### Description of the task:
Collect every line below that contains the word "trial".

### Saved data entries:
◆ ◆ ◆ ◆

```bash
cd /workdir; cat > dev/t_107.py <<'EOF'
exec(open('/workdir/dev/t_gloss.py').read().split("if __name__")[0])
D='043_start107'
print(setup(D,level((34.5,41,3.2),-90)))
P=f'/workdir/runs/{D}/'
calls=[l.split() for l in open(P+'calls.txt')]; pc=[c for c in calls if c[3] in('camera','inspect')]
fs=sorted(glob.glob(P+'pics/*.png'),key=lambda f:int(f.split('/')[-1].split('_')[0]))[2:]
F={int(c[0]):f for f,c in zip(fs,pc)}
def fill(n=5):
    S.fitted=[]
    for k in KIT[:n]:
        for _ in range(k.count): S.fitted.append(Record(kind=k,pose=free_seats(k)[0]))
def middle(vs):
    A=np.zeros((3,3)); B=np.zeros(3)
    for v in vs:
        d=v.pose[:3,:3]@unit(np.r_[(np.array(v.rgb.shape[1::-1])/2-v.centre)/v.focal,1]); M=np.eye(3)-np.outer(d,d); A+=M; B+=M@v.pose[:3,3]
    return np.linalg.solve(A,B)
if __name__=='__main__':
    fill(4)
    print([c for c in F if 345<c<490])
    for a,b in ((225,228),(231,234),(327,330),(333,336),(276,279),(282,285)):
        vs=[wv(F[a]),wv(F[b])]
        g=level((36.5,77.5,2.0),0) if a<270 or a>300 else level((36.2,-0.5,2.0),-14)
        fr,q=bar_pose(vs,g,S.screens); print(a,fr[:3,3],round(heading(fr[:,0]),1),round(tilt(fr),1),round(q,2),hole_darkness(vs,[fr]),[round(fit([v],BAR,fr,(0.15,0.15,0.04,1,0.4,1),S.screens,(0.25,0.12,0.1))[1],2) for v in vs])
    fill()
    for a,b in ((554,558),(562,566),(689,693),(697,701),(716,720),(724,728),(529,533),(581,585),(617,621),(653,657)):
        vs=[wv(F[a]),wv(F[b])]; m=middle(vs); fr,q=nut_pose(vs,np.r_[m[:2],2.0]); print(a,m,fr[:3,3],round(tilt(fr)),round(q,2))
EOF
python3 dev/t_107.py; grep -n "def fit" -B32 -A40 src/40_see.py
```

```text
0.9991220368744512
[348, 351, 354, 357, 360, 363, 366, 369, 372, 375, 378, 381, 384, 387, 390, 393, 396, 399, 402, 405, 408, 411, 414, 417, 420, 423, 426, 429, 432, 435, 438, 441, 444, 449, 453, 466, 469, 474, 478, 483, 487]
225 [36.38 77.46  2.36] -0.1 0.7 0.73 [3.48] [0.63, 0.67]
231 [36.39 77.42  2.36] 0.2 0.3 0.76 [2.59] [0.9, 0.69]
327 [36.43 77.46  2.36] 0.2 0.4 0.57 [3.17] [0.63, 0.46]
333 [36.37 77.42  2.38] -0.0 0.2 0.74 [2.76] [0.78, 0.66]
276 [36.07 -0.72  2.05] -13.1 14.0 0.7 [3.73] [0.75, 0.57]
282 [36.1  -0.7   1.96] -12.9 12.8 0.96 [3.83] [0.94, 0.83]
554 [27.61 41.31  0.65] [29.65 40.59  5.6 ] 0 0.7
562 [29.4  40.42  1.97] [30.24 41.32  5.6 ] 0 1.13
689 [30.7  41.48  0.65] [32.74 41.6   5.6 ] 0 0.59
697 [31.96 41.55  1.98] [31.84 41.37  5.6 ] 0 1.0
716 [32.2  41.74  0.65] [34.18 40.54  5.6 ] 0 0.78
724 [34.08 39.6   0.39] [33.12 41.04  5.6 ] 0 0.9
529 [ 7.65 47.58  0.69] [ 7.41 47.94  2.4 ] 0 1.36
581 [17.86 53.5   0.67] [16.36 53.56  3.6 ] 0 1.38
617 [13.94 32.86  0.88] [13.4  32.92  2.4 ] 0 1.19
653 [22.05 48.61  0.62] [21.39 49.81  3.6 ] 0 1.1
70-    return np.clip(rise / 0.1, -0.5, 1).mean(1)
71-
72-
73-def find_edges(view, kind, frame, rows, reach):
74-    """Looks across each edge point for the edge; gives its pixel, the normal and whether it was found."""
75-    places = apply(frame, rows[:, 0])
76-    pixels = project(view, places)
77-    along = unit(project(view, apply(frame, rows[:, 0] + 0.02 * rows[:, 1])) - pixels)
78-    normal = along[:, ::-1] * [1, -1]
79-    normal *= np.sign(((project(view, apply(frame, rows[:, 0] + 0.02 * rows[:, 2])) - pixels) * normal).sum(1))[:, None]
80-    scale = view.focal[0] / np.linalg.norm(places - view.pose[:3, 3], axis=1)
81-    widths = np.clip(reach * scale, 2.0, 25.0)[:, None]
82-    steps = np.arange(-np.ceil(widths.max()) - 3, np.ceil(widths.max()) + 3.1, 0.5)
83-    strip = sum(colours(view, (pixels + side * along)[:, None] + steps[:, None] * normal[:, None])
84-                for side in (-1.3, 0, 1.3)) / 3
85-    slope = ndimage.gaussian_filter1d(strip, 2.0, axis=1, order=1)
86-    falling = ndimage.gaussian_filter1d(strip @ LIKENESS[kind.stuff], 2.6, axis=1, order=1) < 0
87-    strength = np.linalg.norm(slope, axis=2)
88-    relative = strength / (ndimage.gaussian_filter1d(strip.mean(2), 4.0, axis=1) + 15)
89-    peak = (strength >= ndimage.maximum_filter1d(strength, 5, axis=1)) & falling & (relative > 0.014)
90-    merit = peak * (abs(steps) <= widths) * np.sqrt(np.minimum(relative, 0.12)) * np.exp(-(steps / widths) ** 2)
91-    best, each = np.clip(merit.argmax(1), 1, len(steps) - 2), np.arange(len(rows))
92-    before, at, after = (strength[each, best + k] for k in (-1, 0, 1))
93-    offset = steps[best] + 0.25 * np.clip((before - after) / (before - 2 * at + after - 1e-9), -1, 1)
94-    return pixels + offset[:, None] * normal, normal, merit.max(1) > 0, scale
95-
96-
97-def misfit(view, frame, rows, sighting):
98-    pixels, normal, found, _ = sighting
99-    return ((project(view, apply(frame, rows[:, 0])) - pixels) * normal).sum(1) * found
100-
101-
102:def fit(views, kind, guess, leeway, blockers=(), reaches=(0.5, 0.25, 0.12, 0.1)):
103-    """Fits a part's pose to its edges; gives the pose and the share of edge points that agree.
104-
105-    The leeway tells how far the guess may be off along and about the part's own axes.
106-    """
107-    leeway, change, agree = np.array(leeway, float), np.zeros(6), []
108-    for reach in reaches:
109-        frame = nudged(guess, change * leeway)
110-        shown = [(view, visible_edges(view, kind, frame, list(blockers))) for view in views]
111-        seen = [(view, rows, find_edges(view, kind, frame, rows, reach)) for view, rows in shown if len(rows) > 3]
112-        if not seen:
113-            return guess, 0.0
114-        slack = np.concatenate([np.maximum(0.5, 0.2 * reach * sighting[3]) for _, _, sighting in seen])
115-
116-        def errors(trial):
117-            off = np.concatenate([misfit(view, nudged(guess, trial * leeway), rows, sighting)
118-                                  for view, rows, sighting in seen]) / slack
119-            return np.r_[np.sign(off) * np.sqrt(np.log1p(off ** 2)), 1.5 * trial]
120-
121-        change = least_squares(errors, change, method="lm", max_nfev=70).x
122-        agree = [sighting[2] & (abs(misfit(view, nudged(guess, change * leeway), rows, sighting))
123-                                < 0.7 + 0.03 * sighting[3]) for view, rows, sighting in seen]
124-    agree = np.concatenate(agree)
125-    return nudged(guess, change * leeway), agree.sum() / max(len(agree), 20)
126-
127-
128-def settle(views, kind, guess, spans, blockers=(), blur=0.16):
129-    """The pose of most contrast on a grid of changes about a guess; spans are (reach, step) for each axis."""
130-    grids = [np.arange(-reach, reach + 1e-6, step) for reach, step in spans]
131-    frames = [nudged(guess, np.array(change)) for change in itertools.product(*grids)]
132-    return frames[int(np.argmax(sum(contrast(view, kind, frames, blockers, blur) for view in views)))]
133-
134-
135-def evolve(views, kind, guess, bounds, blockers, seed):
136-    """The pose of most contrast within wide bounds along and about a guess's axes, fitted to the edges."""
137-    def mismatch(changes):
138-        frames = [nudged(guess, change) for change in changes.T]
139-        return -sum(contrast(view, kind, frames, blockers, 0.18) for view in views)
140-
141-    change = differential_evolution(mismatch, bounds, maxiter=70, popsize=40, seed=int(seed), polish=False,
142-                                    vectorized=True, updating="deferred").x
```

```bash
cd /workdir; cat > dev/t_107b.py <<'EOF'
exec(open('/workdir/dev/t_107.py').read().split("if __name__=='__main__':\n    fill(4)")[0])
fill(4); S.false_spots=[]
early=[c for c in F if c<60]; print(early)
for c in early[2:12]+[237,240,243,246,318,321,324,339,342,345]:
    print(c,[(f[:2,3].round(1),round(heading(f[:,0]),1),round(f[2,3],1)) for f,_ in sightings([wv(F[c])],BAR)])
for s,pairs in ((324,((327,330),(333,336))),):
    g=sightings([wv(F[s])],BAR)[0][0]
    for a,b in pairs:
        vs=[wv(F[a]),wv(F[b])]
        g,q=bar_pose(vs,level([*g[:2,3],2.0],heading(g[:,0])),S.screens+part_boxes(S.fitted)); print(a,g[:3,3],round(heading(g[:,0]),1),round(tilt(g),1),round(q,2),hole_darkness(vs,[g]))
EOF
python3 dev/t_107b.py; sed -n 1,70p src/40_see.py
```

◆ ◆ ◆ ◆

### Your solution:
116-        def errors(trial):
117-            off = np.concatenate([misfit(view, nudged(guess, trial * leeway), rows, sighting)
119-            return np.r_[np.sign(off) * np.sqrt(np.log1p(off ** 2)), 1.5 * trial]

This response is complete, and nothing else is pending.